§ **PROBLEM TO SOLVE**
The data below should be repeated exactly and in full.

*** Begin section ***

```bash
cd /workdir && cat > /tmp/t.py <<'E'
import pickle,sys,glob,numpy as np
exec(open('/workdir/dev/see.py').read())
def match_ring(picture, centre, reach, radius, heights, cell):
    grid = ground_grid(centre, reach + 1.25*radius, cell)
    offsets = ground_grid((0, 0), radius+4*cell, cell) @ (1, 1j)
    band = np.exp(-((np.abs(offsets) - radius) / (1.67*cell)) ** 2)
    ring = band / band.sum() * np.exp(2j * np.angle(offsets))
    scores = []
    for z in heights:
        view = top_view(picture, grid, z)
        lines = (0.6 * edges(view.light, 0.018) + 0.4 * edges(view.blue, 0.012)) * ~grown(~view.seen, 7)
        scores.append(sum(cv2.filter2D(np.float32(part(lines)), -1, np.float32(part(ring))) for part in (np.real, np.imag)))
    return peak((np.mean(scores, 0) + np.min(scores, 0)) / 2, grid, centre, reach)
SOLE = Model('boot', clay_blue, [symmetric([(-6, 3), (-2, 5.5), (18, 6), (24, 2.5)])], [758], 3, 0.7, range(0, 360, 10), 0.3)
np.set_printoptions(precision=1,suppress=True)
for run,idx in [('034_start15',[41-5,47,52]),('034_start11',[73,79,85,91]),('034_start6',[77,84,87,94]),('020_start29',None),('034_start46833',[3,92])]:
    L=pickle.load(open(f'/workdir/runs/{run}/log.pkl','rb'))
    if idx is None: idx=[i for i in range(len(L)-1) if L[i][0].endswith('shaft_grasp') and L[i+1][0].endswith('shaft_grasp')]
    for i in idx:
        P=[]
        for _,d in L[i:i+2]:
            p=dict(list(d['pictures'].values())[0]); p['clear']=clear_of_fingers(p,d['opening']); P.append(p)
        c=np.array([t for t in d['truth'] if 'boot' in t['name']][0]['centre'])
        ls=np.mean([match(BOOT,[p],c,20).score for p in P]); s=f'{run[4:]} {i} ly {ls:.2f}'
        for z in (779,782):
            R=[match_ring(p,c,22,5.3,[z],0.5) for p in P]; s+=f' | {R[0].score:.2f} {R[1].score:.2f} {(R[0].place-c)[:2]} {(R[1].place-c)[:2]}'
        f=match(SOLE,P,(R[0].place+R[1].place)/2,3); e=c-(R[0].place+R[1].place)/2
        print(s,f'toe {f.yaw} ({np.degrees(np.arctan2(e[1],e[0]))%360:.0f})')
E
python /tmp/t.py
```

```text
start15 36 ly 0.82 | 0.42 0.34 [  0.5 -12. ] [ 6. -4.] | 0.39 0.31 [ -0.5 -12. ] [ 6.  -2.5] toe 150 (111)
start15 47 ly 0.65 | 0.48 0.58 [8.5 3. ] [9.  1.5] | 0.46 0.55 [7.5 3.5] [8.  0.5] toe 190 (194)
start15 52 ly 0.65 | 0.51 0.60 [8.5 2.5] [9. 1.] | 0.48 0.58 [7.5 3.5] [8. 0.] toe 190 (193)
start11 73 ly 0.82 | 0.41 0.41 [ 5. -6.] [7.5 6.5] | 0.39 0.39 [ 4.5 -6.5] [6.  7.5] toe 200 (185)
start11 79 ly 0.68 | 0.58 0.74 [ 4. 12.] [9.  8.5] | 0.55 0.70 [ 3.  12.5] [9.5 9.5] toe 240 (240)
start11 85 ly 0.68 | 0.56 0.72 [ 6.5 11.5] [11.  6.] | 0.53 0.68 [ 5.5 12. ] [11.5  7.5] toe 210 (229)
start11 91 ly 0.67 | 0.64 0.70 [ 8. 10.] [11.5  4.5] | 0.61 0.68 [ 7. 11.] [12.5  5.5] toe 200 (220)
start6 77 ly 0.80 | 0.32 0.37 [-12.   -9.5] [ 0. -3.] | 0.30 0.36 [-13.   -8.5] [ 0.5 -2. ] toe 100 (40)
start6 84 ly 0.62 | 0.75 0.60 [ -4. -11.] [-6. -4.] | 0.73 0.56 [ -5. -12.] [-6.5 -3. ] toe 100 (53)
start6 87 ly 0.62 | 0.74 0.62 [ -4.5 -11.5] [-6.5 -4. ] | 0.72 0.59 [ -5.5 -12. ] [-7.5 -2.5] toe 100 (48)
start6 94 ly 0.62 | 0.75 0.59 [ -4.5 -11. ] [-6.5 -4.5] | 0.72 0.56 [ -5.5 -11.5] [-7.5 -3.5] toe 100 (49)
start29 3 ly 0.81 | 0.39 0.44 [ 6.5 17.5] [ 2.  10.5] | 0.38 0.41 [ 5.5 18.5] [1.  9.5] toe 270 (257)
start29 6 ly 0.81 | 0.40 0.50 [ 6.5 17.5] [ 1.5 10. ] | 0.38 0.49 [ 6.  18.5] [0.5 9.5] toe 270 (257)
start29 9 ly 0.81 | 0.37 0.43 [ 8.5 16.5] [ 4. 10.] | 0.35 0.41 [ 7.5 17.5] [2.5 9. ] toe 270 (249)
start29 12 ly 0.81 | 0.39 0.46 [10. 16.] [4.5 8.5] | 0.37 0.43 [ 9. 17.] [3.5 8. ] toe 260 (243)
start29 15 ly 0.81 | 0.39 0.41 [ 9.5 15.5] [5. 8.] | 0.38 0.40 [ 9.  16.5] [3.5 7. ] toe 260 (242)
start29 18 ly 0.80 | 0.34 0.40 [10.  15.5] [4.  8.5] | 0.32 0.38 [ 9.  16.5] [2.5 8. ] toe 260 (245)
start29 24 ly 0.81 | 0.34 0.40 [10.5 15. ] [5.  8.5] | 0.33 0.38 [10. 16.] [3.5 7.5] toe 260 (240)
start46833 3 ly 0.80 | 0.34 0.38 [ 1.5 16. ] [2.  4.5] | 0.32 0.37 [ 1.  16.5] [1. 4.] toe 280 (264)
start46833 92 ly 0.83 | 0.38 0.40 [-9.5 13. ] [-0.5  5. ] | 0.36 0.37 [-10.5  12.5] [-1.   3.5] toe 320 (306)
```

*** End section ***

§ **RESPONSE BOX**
```bash
cd /workdir && cat > /tmp/t.py <<'E'
import pickle,sys,glob,numpy as np
exec(open('/workdir/dev/see.py').read())
def match_ring(picture, centre, reach, radius, heights, cell):
    grid = ground_grid(centre, reach + 1.25*radius, cell)
    offsets = ground_grid((0, 0), radius+4*cell, cell) @ (1, 1j)
    band = np.exp(-((np.abs(offsets) - radius) / (1.67*cell)) ** 2)
    ring = band / band.sum() * np.exp(2j * np.angle(offsets))
    scores = []
    for z in heights:
        view = top_view(picture, grid, z)
        lines = (0.6 * edges(view.light, 0.018) + 0.4 * edges(view.blue, 0.012)) * ~grown(~view.seen, 7)
        scores.append(sum(cv2.filter2D(np.float32(part(lines)), -1, np.float32(part(ring))) for part in (np.real, np.imag)))
    return peak((np.mean(scores, 0) + np.min(scores, 0)) / 2, grid, centre, reach)
SOLE = Model('boot', clay_blue, [symmetric([(-6, 3), (-2, 5.5), (18, 6), (24, 2.5)])], [758], 3, 0.7, range(0, 360, 10), 0.3)
np.set_printoptions(precision=1,suppress=True)
for run,idx in [('034_start15',[41-5,47,52]),('034_start11',[73,79,85,91]),('034_start6',[77,84,87,94]),('020_start29',None),('034_start46833',[3,92])]:
    L=pickle.load(open(f'/workdir/runs/{run}/log.pkl','rb'))
    if idx is None: idx=[i for i in range(len(L)-1) if L[i][0].endswith('shaft_grasp') and L[i+1][0].endswith('shaft_grasp')]
    for i in idx:
        P=[]
        for _,d in L[i:i+2]:
            p=dict(list(d['pictures'].values())[0]); p['clear']=clear_of_fingers(p,d['opening']); P.append(p)
        c=np.array([t for t in d['truth'] if 'boot' in t['name']][0]['centre'])
        ls=np.mean([match(BOOT,[p],c,20).score for p in P]); s=f'{run[4:]} {i} ly {ls:.2f}'
        for z in (779,782):
            R=[match_ring(p,c,22,5.3,[z],0.5) for p in P]; s+=f' | {R[0].score:.2f} {R[1].score:.2f} {(R[0].place-c)[:2]} {(R[1].place-c)[:2]}'
        f=match(SOLE,P,(R[0].place+R[1].place)/2,3); e=c-(R[0].place+R[1].place)/2
        print(s,f'toe {f.yaw} ({np.degrees(np.arctan2(e[1],e[0]))%360:.0f})')
E
python /tmp/t.py
```

```text
start15 36 ly 0.82 | 0.42 0.34 [  0.5 -12. ] [ 6. -4.] | 0.39 0.31 [ -0.5 -12. ] [ 6.  -2.5] toe 150 (111)
start15 47 ly 0.65 | 0.48 0.58 [8.5 3. ] [9.  1.5] | 0.46 0.55 [7.5 3.5] [8.  0.5] toe 190 (194)
start15 52 ly 0.65 | 0.51 0.60 [8.5 2.5] [9. 1.] | 0.48 0.58 [7.5 3.5] [8. 0.] toe 190 (193)
start11 73 ly 0.82 | 0.41 0.41 [ 5. -6.] [7.5 6.5] | 0.39 0.39 [ 4.5 -6.5] [6.  7.5] toe 200 (185)
start11 79 ly 0.68 | 0.58 0.74 [ 4. 12.] [9.  8.5] | 0.55 0.70 [ 3.  12.5] [9.5 9.5] toe 240 (240)
start11 85 ly 0.68 | 0.56 0.72 [ 6.5 11.5] [11.  6.] | 0.53 0.68 [ 5.5 12. ] [11.5  7.5] toe 210 (229)
start11 91 ly 0.67 | 0.64 0.70 [ 8. 10.] [11.5  4.5] | 0.61 0.68 [ 7. 11.] [12.5  5.5] toe 200 (220)
start6 77 ly 0.80 | 0.32 0.37 [-12.   -9.5] [ 0. -3.] | 0.30 0.36 [-13.   -8.5] [ 0.5 -2. ] toe 100 (40)
start6 84 ly 0.62 | 0.75 0.60 [ -4. -11.] [-6. -4.] | 0.73 0.56 [ -5. -12.] [-6.5 -3. ] toe 100 (53)
start6 87 ly 0.62 | 0.74 0.62 [ -4.5 -11.5] [-6.5 -4. ] | 0.72 0.59 [ -5.5 -12. ] [-7.5 -2.5] toe 100 (48)
start6 94 ly 0.62 | 0.75 0.59 [ -4.5 -11. ] [-6.5 -4.5] | 0.72 0.56 [ -5.5 -11.5] [-7.5 -3.5] toe 100 (49)
start29 3 ly 0.81 | 0.39 0.44 [ 6.5 17.5] [ 2.  10.5] | 0.38 0.41 [ 5.5 18.5] [1.  9.5] toe 270 (257)
start29 6 ly 0.81 | 0.40 0.50 [ 6.5 17.5] [ 1.5 10. ] | 0.38 0.49 [ 6.  18.5] [0.5 9.5] toe 270 (257)
start29 9 ly 0.81 | 0.37 0.43 [ 8.5 16.5] [ 4. 10.] | 0.35 0.41 [ 7.5 17.5] [2.5 9. ] toe 270 (249)
start29 12 ly 0.81 | 0.39 0.46 [10. 16.] [4.5 8.5] | 0.37 0.43 [ 9. 17.] [3.5 8. ] toe 260 (243)
start29 15 ly 0.81 | 0.39 0.41 [ 9.5 15.5] [5. 8.] | 0.38 0.40 [ 9.  16.5] [3.5 7. ] toe 260 (242)
start29 18 ly 0.80 | 0.34 0.40 [10.  15.5] [4.  8.5] | 0.32 0.38 [ 9.  16.5] [2.5 8. ] toe 260 (245)
start29 24 ly 0.81 | 0.34 0.40 [10.5 15. ] [5.  8.5] | 0.33 0.38 [10. 16.] [3.5 7.5] toe 260 (240)
start46833 3 ly 0.80 | 0.34 0.38 [ 1.5 16. ] [2.  4.5] | 0.32 0.37 [ 1.  16.5] [1. 4.] toe 280 (264)
start46833 92 ly 0.83 | 0.38 0.40 [-9.5 13. ] [-0.5  5. ] | 0.36 0.37 [-10.5  12.5] [-1.   3.5] toe 320 (306)
```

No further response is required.